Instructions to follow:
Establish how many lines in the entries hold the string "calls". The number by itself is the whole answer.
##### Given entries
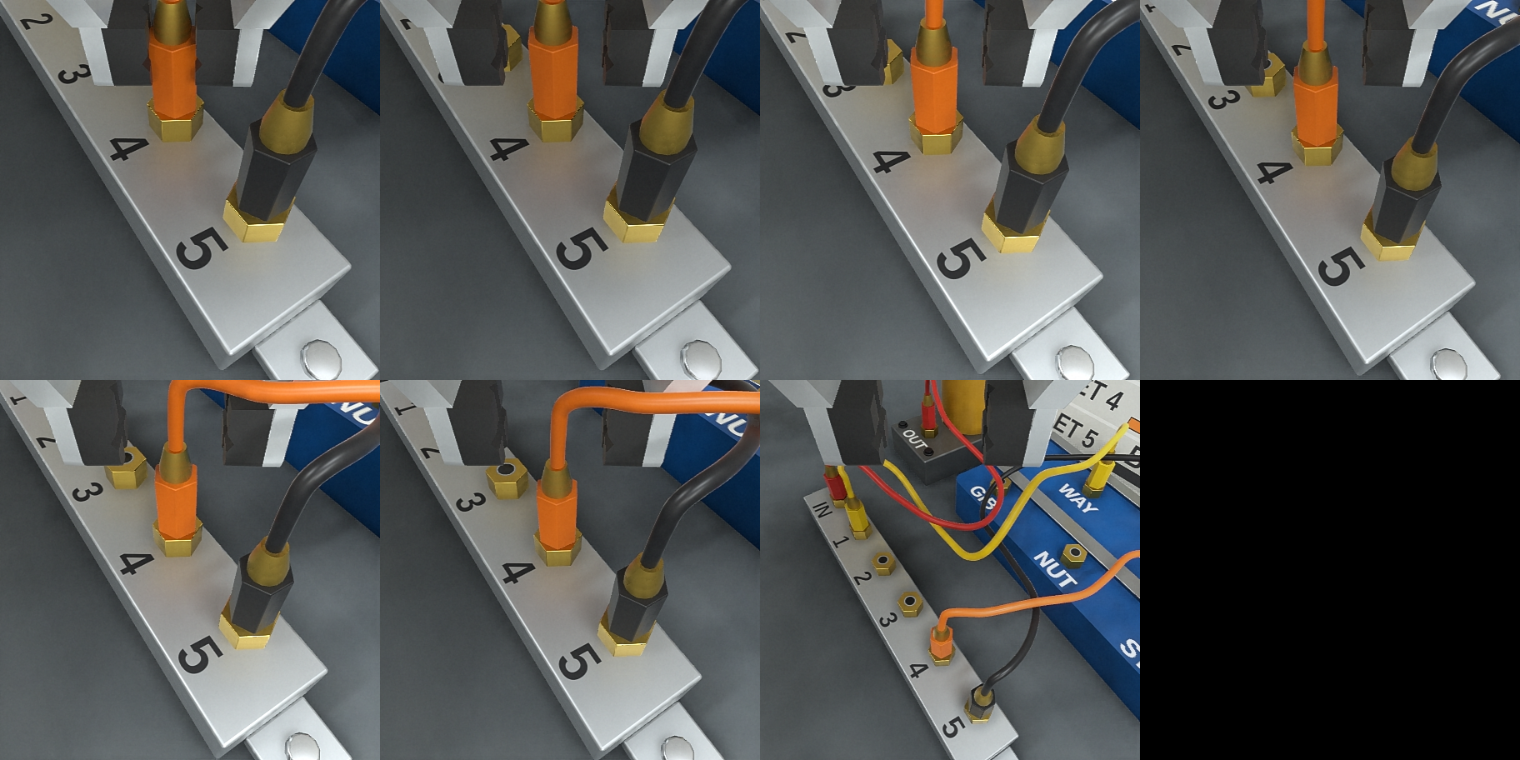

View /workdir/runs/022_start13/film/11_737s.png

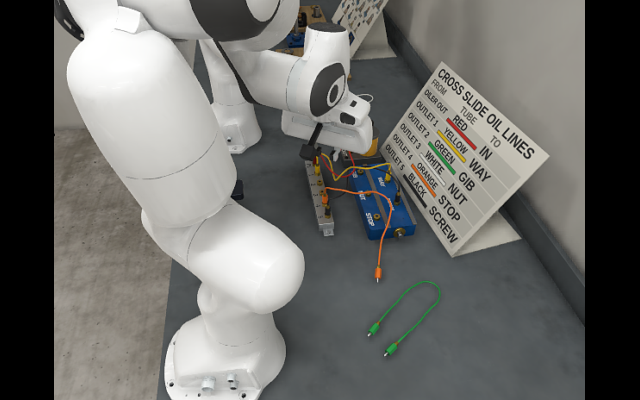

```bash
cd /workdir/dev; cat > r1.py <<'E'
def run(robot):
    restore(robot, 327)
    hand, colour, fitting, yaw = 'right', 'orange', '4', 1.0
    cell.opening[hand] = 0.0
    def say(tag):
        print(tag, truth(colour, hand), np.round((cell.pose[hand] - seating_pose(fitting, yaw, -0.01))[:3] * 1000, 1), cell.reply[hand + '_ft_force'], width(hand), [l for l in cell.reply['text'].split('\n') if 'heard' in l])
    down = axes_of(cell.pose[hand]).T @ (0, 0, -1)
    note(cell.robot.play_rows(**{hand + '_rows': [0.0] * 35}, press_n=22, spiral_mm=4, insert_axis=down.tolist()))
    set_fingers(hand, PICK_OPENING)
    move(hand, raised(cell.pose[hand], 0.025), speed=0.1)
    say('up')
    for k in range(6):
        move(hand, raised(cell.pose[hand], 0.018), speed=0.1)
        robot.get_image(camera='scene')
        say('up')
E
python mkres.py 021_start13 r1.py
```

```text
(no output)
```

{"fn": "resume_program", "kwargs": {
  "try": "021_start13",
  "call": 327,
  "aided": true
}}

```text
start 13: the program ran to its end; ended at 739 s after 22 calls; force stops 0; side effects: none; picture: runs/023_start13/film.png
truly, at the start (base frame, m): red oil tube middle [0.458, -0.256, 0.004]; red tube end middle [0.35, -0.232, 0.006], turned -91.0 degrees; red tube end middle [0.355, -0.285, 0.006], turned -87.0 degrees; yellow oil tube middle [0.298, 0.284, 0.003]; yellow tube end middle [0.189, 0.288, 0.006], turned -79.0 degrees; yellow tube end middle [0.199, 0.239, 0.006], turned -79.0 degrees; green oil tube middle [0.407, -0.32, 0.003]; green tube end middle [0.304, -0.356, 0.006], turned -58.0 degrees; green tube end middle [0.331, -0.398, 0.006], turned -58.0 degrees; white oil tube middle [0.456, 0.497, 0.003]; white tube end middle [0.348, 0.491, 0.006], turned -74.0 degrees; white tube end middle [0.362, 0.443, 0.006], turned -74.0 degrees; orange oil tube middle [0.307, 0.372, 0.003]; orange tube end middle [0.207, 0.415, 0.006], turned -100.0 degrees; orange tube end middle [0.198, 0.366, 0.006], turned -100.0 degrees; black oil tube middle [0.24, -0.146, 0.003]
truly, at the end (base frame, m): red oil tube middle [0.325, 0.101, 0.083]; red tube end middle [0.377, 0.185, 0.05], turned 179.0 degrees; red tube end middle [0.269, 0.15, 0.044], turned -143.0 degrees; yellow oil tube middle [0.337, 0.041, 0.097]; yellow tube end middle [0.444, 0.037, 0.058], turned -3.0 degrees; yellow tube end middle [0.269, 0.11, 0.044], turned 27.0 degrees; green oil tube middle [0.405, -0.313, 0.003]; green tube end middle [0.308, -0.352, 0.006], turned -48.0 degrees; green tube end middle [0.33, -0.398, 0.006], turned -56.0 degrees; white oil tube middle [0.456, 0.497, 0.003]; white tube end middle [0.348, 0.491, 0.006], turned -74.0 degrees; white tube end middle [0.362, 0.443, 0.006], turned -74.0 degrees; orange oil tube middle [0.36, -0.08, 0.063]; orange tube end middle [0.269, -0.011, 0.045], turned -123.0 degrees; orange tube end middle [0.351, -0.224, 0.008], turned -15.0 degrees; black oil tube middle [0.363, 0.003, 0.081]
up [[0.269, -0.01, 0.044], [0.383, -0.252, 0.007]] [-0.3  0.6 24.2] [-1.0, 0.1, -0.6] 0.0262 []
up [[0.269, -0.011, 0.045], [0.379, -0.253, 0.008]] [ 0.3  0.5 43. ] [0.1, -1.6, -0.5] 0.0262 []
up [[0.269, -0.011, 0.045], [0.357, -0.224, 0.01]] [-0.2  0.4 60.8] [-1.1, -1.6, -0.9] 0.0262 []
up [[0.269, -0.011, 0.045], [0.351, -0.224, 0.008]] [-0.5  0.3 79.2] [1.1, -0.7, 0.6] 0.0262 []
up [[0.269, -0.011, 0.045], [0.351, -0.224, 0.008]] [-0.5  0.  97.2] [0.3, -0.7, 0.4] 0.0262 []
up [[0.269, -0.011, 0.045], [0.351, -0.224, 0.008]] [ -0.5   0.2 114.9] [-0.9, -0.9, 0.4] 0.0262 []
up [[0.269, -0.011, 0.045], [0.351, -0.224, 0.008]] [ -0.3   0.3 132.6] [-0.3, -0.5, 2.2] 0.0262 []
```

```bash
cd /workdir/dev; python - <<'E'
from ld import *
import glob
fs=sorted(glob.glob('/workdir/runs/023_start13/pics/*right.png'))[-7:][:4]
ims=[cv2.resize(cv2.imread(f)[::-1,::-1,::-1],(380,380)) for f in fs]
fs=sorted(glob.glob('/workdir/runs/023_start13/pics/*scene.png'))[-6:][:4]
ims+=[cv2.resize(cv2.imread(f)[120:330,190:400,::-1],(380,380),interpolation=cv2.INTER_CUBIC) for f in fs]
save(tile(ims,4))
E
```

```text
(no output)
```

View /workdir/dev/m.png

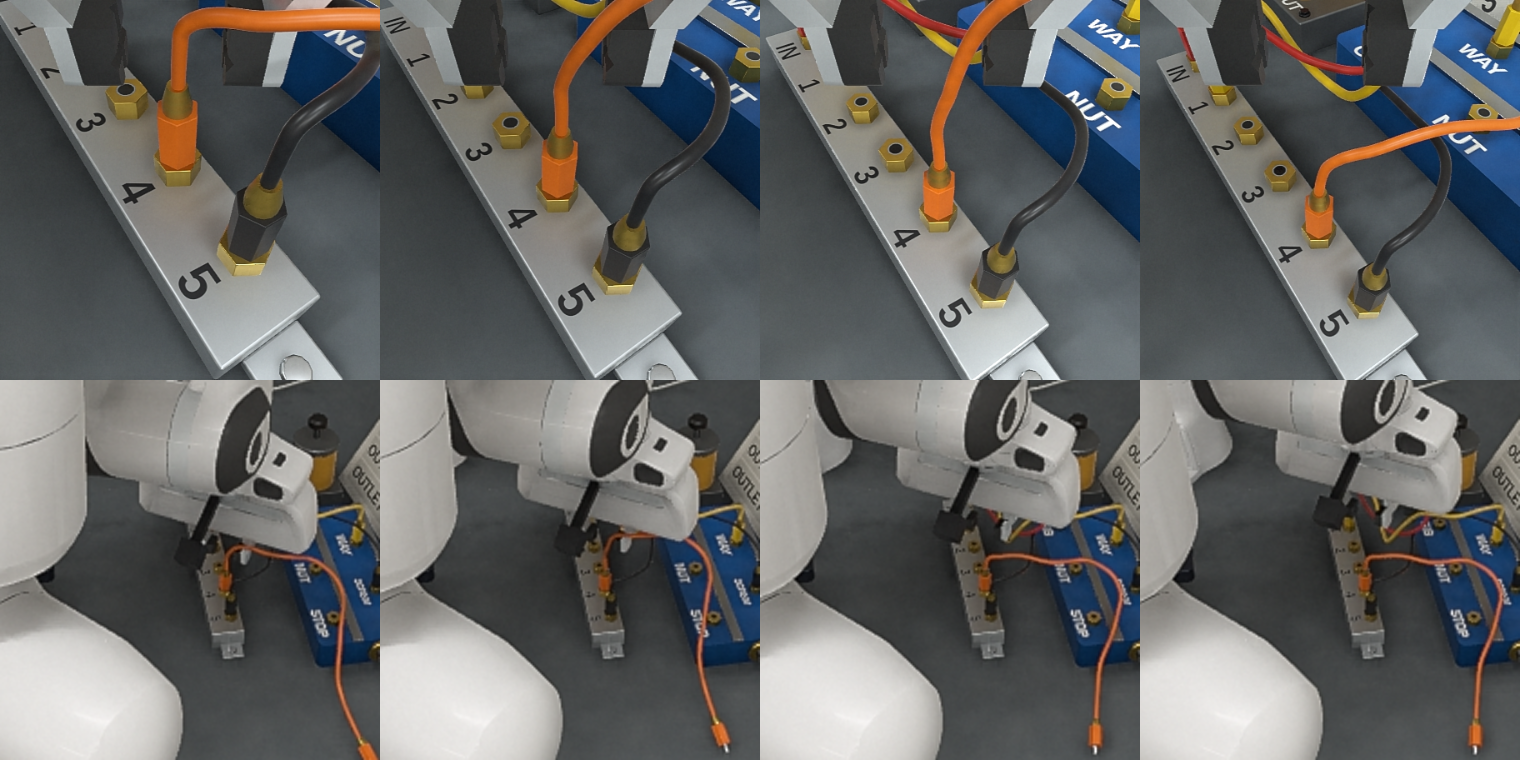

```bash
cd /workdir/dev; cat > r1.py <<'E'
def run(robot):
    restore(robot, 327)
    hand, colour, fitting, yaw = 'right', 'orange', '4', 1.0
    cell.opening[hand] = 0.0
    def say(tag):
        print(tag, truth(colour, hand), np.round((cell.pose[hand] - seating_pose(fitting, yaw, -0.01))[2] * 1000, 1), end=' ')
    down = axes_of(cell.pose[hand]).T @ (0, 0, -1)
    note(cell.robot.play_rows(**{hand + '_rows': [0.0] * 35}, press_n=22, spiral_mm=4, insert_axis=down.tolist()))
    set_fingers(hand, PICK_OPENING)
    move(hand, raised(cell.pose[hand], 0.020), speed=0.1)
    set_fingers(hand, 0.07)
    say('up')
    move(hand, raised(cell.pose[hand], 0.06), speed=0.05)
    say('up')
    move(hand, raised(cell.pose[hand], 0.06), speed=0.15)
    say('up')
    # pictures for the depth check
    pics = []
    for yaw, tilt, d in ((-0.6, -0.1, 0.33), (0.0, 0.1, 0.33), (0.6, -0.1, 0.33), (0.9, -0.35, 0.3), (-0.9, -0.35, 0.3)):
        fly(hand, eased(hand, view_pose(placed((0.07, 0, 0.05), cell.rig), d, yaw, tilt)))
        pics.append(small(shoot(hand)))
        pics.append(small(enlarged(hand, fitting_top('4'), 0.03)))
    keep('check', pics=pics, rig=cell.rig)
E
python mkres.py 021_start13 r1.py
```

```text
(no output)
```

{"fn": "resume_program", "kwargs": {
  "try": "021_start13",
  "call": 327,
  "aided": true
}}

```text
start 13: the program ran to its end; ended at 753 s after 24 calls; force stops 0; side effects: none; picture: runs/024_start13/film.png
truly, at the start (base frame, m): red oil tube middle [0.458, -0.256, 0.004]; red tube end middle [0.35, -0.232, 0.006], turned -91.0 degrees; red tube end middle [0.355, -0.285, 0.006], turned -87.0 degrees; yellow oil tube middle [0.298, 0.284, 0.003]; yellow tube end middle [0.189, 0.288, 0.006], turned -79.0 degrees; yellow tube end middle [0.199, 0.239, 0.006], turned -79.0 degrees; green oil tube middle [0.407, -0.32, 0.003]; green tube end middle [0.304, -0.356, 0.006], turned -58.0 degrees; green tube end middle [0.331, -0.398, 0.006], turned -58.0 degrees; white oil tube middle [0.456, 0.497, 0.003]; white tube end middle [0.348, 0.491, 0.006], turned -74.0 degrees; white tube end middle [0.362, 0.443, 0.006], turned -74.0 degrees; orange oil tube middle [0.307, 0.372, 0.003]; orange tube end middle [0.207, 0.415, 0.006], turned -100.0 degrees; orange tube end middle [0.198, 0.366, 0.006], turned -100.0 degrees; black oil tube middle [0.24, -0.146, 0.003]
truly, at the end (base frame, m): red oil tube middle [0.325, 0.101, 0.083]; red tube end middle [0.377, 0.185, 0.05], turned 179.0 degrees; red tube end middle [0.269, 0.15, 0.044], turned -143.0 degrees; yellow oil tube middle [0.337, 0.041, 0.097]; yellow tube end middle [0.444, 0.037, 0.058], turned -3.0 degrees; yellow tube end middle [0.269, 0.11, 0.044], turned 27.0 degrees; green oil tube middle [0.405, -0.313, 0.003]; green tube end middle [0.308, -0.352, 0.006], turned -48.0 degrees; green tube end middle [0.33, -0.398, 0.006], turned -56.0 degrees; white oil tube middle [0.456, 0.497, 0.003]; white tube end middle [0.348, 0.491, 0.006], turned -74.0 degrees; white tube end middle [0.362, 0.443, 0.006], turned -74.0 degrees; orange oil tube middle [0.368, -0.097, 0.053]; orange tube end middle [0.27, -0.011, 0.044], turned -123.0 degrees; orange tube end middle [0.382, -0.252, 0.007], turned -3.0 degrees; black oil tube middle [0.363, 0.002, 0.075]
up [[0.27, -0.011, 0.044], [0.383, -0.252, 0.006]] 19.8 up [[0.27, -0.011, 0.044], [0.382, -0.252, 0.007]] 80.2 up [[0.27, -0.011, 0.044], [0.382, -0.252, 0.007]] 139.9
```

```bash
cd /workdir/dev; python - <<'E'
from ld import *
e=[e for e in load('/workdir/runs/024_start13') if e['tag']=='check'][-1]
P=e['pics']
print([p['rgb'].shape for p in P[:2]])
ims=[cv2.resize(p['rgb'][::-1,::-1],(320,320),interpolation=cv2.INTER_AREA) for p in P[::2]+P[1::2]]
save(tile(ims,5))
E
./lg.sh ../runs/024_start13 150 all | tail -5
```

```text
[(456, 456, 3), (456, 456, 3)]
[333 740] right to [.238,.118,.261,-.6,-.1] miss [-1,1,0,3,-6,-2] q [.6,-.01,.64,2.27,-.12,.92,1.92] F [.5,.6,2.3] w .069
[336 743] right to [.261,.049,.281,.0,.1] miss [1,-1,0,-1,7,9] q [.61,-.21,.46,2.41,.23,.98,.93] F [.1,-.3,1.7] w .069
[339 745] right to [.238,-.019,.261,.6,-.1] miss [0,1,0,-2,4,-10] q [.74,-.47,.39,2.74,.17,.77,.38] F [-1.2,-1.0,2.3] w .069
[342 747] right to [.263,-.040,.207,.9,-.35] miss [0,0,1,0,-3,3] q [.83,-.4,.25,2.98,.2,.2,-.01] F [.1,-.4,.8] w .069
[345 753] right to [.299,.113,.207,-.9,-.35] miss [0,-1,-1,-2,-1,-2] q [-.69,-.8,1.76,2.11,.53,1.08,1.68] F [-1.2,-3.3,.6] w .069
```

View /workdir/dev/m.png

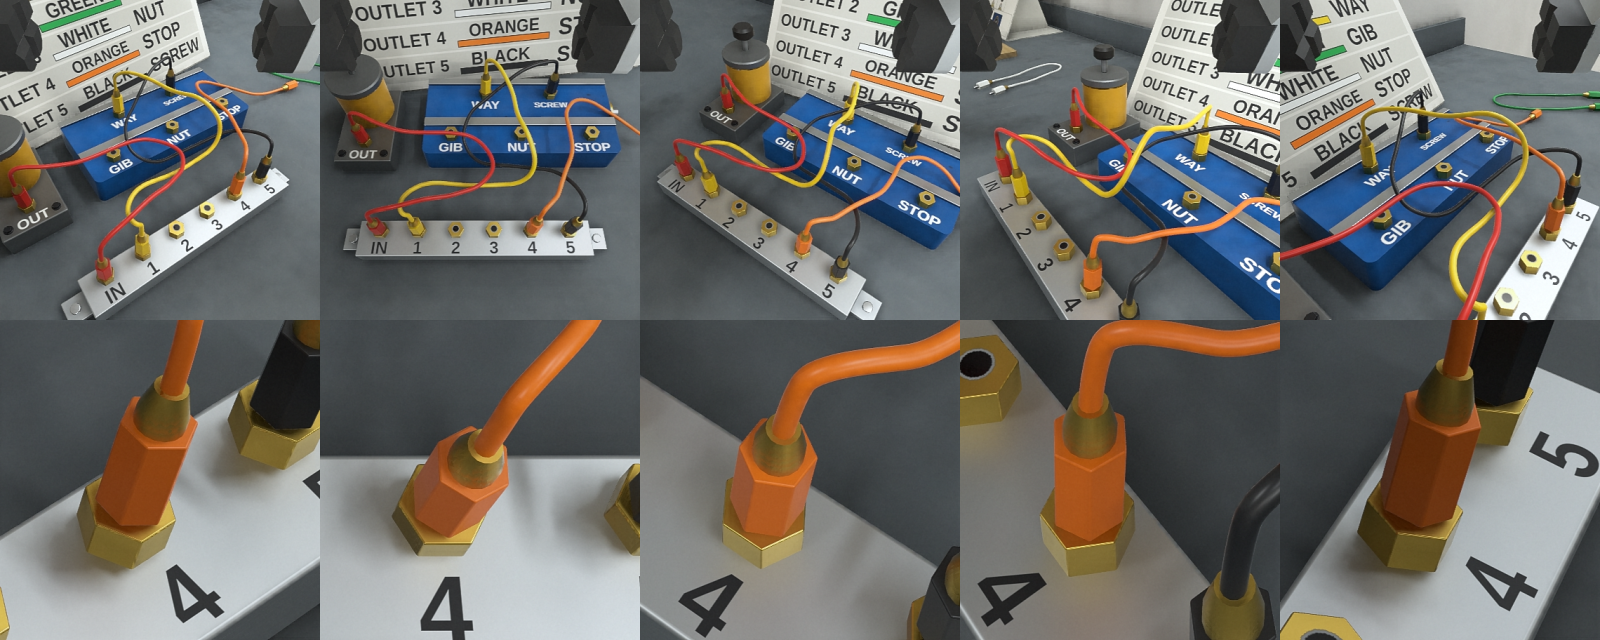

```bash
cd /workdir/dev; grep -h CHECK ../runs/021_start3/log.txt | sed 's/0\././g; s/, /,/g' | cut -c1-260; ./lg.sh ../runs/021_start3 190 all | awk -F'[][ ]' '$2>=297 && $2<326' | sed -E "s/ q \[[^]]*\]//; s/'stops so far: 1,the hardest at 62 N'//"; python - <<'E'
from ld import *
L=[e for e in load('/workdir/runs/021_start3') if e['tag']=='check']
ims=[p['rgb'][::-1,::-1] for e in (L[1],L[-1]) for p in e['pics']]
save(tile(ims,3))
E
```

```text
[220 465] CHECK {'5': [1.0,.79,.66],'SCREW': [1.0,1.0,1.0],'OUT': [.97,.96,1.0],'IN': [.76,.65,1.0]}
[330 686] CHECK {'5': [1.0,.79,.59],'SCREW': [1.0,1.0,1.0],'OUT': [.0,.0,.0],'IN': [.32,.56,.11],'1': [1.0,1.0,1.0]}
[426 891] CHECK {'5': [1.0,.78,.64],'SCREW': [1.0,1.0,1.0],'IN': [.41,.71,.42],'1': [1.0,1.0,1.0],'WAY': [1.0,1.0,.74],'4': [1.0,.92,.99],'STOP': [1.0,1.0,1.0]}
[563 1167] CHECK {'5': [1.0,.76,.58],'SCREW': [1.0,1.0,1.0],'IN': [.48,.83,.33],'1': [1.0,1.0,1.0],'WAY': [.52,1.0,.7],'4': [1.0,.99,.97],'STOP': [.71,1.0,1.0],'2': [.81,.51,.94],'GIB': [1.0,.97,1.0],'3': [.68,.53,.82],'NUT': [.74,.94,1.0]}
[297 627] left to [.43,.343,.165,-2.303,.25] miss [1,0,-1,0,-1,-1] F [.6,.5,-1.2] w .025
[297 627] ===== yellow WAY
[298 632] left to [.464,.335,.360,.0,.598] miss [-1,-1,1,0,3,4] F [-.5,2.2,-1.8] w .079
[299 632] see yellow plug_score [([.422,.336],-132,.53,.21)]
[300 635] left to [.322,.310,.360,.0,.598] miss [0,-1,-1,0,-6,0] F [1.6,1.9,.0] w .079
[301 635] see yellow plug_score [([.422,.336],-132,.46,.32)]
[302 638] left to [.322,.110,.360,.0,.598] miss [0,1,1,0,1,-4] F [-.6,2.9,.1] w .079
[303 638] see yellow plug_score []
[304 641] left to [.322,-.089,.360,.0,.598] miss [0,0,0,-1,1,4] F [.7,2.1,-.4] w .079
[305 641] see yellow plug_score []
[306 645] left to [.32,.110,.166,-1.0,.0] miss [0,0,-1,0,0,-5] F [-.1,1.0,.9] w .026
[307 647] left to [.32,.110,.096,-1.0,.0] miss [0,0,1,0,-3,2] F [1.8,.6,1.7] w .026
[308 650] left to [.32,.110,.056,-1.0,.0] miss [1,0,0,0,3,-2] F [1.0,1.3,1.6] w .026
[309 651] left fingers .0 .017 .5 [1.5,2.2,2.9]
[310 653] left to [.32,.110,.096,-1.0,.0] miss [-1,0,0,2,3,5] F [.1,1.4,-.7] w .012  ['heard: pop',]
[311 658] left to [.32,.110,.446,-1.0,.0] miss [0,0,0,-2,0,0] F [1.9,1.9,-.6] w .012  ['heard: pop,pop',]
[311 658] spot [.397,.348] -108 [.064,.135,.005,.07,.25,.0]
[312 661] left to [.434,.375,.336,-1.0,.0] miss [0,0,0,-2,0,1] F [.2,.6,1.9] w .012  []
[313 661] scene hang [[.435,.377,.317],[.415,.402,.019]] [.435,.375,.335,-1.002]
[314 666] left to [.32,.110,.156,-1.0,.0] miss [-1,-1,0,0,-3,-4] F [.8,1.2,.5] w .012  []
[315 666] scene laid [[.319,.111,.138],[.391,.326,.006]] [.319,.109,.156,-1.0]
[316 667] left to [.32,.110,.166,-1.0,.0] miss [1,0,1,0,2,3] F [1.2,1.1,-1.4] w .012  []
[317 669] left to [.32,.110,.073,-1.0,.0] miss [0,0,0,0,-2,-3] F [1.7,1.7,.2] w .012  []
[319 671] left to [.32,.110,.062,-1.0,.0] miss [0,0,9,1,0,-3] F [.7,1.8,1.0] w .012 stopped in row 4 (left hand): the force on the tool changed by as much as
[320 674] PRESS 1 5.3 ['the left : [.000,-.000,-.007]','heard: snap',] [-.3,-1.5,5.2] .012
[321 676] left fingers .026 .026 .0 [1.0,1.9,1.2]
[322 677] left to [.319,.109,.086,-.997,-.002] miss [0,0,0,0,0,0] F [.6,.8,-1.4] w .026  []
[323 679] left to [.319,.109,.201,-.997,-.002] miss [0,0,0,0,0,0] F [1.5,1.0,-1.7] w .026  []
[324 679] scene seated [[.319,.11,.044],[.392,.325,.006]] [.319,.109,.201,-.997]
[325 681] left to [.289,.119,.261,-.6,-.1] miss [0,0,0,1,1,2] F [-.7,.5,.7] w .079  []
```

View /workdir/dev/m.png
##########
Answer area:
2